Kalp krizi geçirme olasılığı sabahları daha yüksek oluyor!
İSTANBUL (İGFA) – Yapılan araştırmalar, sabahın erken vakitlerinde gerçekleşen kalp krizlerinin, yüksek ölçüde gerilim hormonu üzere öteki sebeplere de bağlı olabileceğini düşünüyor. Güne başladığınız da bedeniniz, bedeninizi güne hazır hale getirmek için gerilim hormonları salgılar. Buna ek olarak, bedeniniz uyandığınızda susuz kalma eğilimindedir ve kimi beşerler için eklenen gerilim hormonları ile dehidrasyonun birleşimi kalp krizini tetiklemek için kâfi olabilir.
Sabahları artan kalp krizi riskinin yanı sıra, araştırmacılar sabah kalp krizlerinin kalbe, günün rastgele bir saatinde meydana gelenlerden daha fazla ziyan verebileceğini de buldular.
Kalp krizi riski, bu müddet zarfında bedende meydana gelen çeşitli faktörler ve fizyolojik değişiklikler nedeniyle sabahları daha yüksektir:
*Sirkadiyen Ritim: Bedenimizde kan basıncı, kalp atış suratı ve hormon salınımı dahil olmak üzere çeşitli beden işlevlerini düzenleyen 24 saatlik bir döngü olan doğal bir sirkadiyen ritim vardır. Bu ritimler kardiyovasküler sistemi etkileyebilir. Sabahın erken saatlerinde, tipik olarak sabah 6 ile 10 ortasında, kan basıncında bir zirve noktası ve kortizol ve adrenalin üzere birtakım hormonların düzeylerinde bir artış olur ve bu da kalbi gerilime sokabilir.
*Sabah Kortizol Dalgalanması: Kortizol, sabahları doğal olarak artan bir gerilim hormonudur. Kortizol düzeylerindeki bu artış, kan basıncının ve kalp atış suratının artmasına neden olabilir ve bu da kalp krizi de dahil olmak üzere kardiyovasküler olay riskini artırabilir.
*Trombosit Agregasyonu: Kandaki trombositlerin sabahları bir ortaya gelme yahut kümelenme mümkünlüğü daha yüksektir. Trombositler kümelendiğinde, arterlerde kan pıhtısı oluşma mümkünlüğünü artırabilir. Bu pıhtılar potansiyel olarak kalp kasına giden kan akışını engelleyebilir ve kalp krizine yol açabilir.
*Kalbe Kan Akışının Azalması: Birtakım çalışmalar, sabahın erken saatlerinde kalp kasına giden kan akışında bir azalma olduğunu göstermiştir. Bunun nedeni sempatik hudut sistemi aktivitesinin artması ve kan viskozitesindeki değişiklikler üzere faktörler olabilir.

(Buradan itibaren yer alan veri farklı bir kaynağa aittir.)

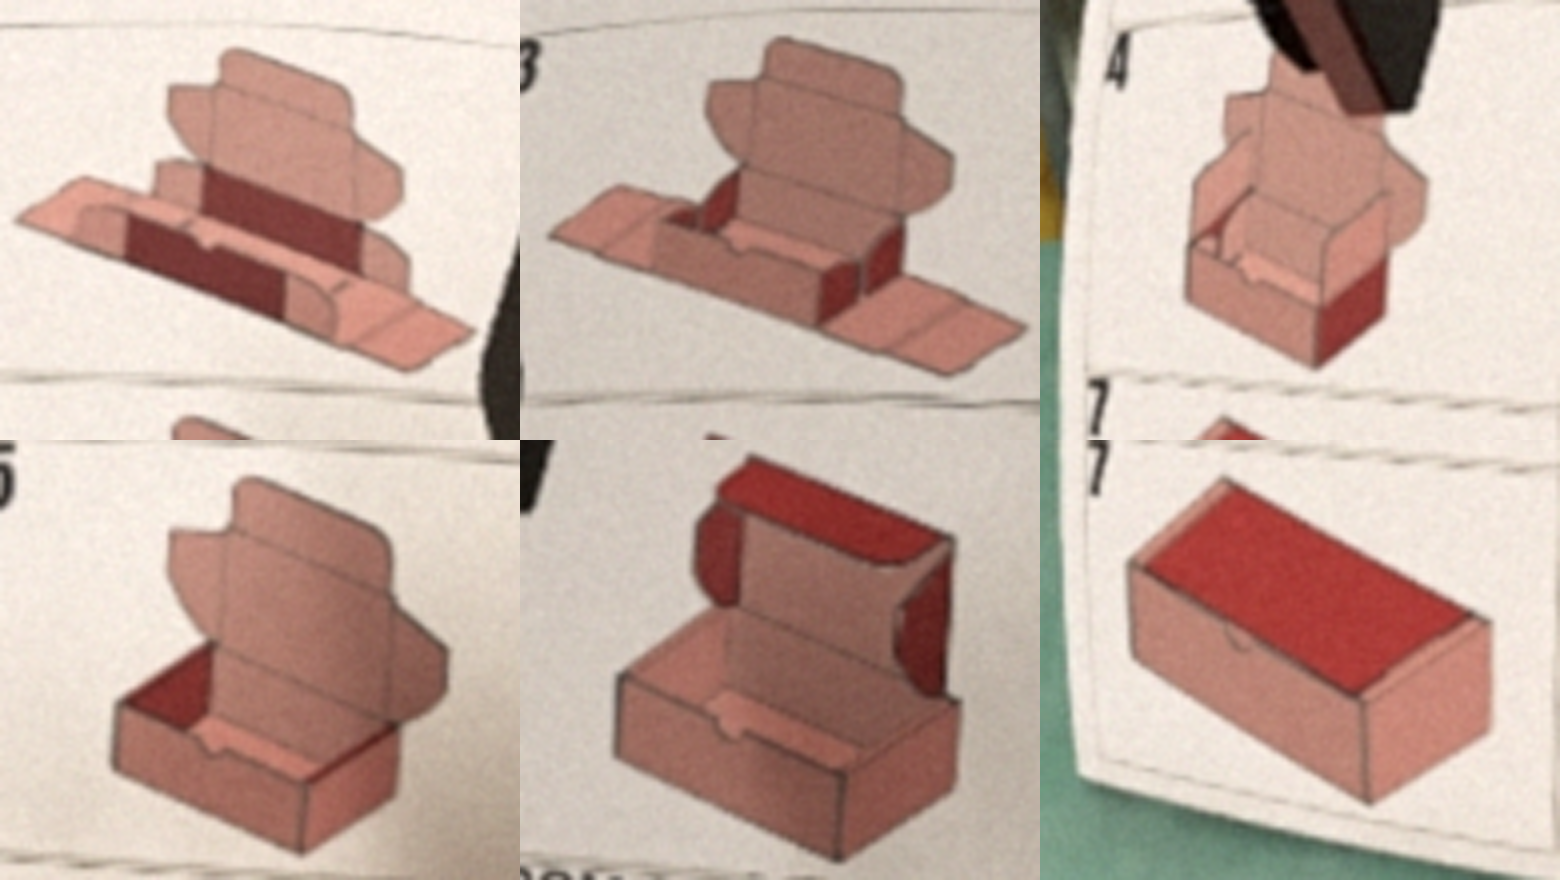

*Uyku Apnesi: Birçok kişi sabahın erken saatlerinde daha besbelli olabilen uyku apnesi yaşar. Uyku apnesi, kişinin uyku sırasında teneffüsünün tekrar tekrar durduğu ve başladığı bir durumdur. Kalp krizi riskinin artmasıyla bağlıdır ve sabahın erken saatleri de dahil olmak üzere uyku sırasında daha yaygındır.
Bu fizyolojik nedenlerden ötürü kalp krizi riski sabahları daha yüksek olsa da, kalp krizlerinin günün yahut gecenin rastgele bir saatinde meydana gelebileceğini unutmamak değerlidir.